WHITELEY is a visual journey into the private life and creative legacy of Australia’s most iconic artist, Brett Whiteley, told “in his own words” using personal letters, notebooks and photographs, interwoven with reconstructions, animations, archival interviews and rare footage. The documentary is directed by James Bogle and produced by Sue Clothier.
25 years after his untimely death, there has never been anyone like Brett Whiteley in the history of Australian art. A talented self-taught illustrator and painter, he was catapulted out of Sydney at 20 when he won a travelling art scholarship to Italy. So began a stellar career which saw him budding in Europe, flourishing in London, and almost disintegrating in New York.

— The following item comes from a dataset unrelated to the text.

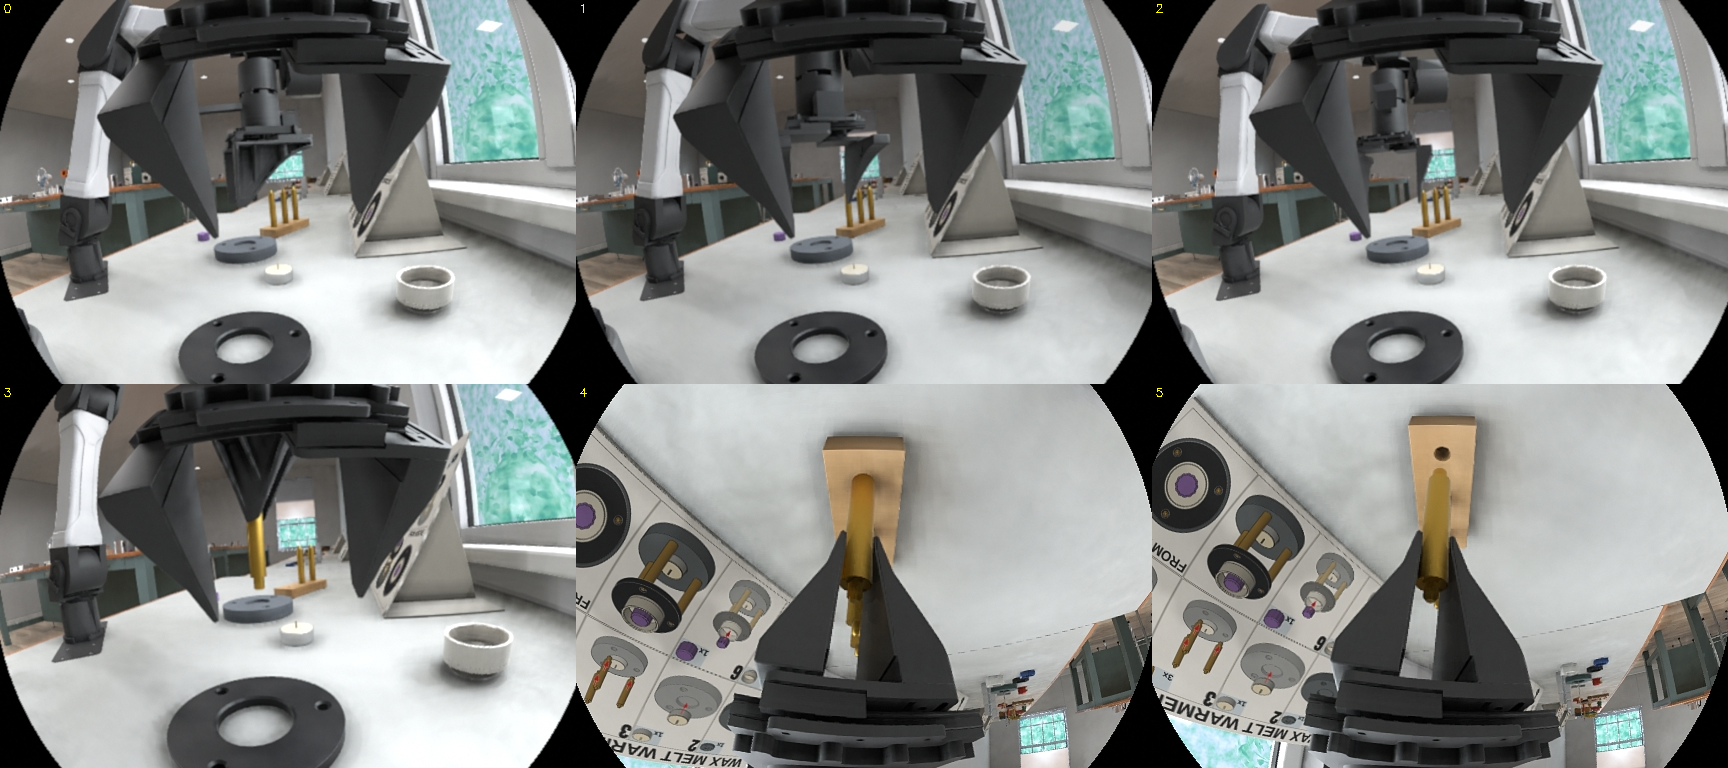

Returning to Australia in 1969, Whiteley helped to define the young nation’s unique creative voice, as it emerged from colonial conservatism and independently entered an ambitious, cosmopolitan era. Whiteley combined the influence of Lloyd Rees (his own Australian role model) with eclectic inspirations gathered overseas, forming an illuminating personal style that propelled him into the global limelight.
Whiteley’s constant muse was his wife, Wendy. Both a catalyst for his creative passions and a witness to their incendiary consequences, she remains the sole custodian of his artistic legacy. When they met, she was an art student, almost 16, and 17-year-old Whiteley was instantly spellbound by her.
Together, the wide-eyed teen sweethearts grew into international art rockstars, with Brett’s increasingly complex and contradictory persona swinging them between triumph and disaster. Wendy was the subject of some of his most famous and popular paintings, and was the mother of their only child, Arkie.
Like so many brilliant artists, Whiteley’s ambitious ascent to dizzying heights would eventually meet with a tragic downfall. Having built a tower of artistic statements exploring monumental ideas like Love, Evil, War, Beauty and “Endlessnessism”, he irretrievably fell from it.
Whiteley’s artworks were made across just 30 years, but their ongoing impact on Australia’s creative culture is extraordinary: he blazed a trail that still lights a path forward for a new generation of artists.
Curriculum Guidelines:
This feature length documentary is suitable for middle and senior secondary students in the following study areas:
- Studio Arts subjects including Art History, Drawing, Colour and Design. Examining the work of an artist whose style and subjects were very central to his life experiences and energetic personality. The film looks at Whiteley as a fine draughtsman, colourist and innovator in composition and scale.
- Australian Culture and Society – understanding how Whiteley’s life and work both challenged and was challenged by the times in which he lived and worked – from his birth in Sydney in 1939 to his premature death in 1992. What was life in Australia like for a young artist in 1960s and 70s Australia and how did Whiteley create a strikingly Australian perspective in his work? How did his work transcend the nationalism so often reflected in the work of other Australian artists?
- English – Investigating how the style of a biography can sympathetically reflect the essence of an individual and his times.
- Media and Film Studies – Exploring how this film is constructed to mirror the energy, vigour and contradictions that characterised Whiteley’s work and life. As producer Sue Clothier says – Brett was a larger than life character and taking a traditional biopic documentary approach didn’t feel right.
The pace, style and music used in the film make it very accessible and entertaining. It literally races along through Whiteley’s life and work, providing a vividly compelling and intimate portrait in words and images of this important artist’s life and work.